Despite this, the proposed fixes focus on the details of the plot rather than the broad threat. We’re going to install full-body scanners, even though there are lots of ways to hide PETN—stuff it in a body cavity, spread it thinly on a garment—from the machines. We’re going to profile people traveling from 14 countries, even though it’s easy for a terrorist to travel from a different country. Seating requirements for the last hour of flight were the most ridiculous example.

The problem with all these measures is that they’re only effective if we guess the plot correctly. Defending against a particular tactic or target makes sense if tactics and targets are few. But there are hundreds of tactics and millions of targets, so all these measures will do is force the terrorists to make a minor modification to their plot.

It’s magical thinking: If we defend against what the terrorists did last time, we’ll somehow defend against what they do next time. Of course this doesn’t work. We take away guns and bombs, so the terrorists use box cutters. We take away box cutters and corkscrews, and the terrorists hide explosives in their shoes. We screen shoes, they use liquids. We limit liquids, they sew PETN into their underwear. We implement full-body scanners, and they’re going to do something else. This is a stupid game; we should stop playing it.

But we can’t help it. As a species, we’re hardwired to fear specific stories—terrorists with PETN underwear, terrorists on subways, terrorists with crop dusters—and we want to feel secure against those stories. So we implement security theater against the stories, while ignoring the broad threats.

What we need is security that’s effective even if we can’t guess the next plot: intelligence, investigation, and emergency response. Our foiling of the liquid bombers demonstrates this. They were arrested in London, before they got to the airport. It didn’t matter if they were using liquids—which they chose precisely because we weren’t screening for them—or solids or powders. It didn’t matter if they were targeting airplanes or shopping malls or crowded movie theaters. They were arrested, and the plot was foiled. That’s effective security.

Finally, we need to be indomitable. The real security failure on Christmas Day was in our reaction. We’re reacting out of fear, wasting money on the story rather than securing ourselves against the threat. Abdulmutallab succeeded in causing terror even though his attack failed.

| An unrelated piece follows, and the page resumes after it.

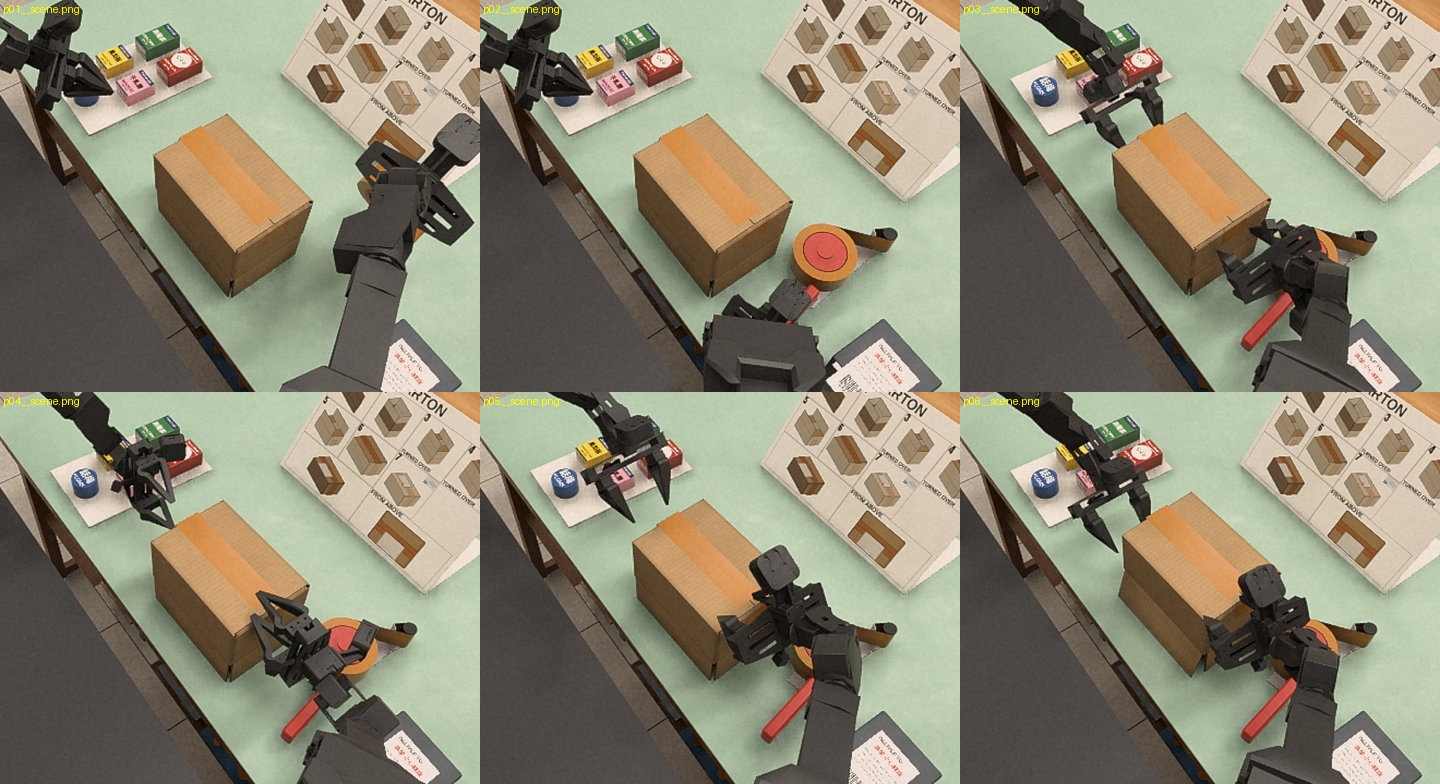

If we refuse to be terrorized, if we refuse to implement security theater and remember that we can never completely eliminate the risk of terrorism, then the terrorists fail even if their attacks succeed.

This essay previously appeared on Sphere, the AOL.com news site.

EDITED TO ADD (1/8): Similar sentiment.

Posted on January 7, 2010 at 1:18 PMView Comments

Breaching the Secure Area in Airports

An unidentified man breached airport security at Newark Airport on Sunday, walking into the secured area through the exit, prompting the evacuation of a terminal and flight delays that continued into the next day. This isn’t common, but it happens regularly. The result is always the same, and it’s not obvious that fixing the problem is the right solution.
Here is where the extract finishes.